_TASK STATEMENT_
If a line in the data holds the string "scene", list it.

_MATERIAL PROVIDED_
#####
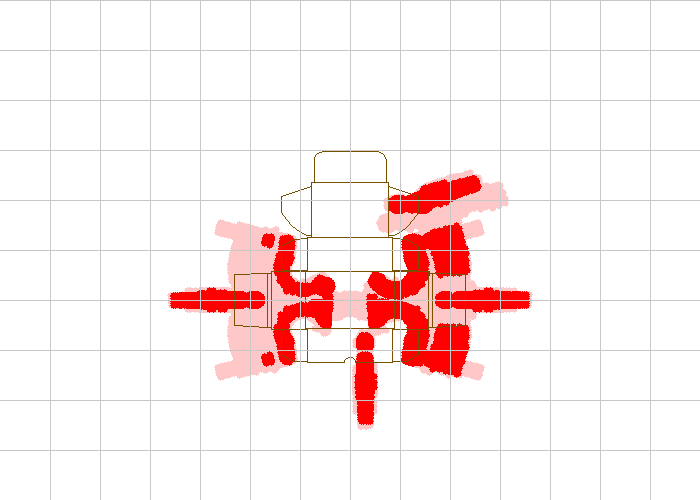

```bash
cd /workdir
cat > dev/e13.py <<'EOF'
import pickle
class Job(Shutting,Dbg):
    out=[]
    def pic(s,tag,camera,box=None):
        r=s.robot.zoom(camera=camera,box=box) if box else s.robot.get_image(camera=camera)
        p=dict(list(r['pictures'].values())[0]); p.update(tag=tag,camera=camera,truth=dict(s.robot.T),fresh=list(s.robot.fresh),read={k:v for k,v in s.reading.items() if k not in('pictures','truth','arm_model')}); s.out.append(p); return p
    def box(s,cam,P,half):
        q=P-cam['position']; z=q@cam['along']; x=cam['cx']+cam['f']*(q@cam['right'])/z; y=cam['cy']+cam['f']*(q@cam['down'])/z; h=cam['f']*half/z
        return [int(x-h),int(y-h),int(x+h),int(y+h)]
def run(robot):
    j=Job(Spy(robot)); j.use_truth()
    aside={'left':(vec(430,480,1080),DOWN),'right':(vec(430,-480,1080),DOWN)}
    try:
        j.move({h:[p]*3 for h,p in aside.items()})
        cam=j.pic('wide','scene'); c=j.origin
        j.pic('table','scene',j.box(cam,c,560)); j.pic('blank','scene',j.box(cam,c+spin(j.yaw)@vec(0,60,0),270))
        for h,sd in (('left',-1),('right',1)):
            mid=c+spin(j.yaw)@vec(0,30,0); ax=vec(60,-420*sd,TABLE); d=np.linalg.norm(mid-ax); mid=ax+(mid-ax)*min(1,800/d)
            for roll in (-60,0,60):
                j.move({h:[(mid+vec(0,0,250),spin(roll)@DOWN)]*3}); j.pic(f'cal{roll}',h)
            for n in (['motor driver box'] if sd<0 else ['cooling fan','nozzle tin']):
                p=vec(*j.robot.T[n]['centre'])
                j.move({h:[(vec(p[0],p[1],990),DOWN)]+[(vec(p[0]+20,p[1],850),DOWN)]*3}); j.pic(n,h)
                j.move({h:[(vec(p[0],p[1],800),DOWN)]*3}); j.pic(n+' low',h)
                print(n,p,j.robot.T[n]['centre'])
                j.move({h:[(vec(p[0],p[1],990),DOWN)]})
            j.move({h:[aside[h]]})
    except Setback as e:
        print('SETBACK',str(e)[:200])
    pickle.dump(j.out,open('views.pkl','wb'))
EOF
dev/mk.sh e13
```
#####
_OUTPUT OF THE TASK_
        cam=j.pic('wide','scene'); c=j.origin
        j.pic('table','scene',j.box(cam,c,560)); j.pic('blank','scene',j.box(cam,c+spin(j.yaw)@vec(0,60,0),270))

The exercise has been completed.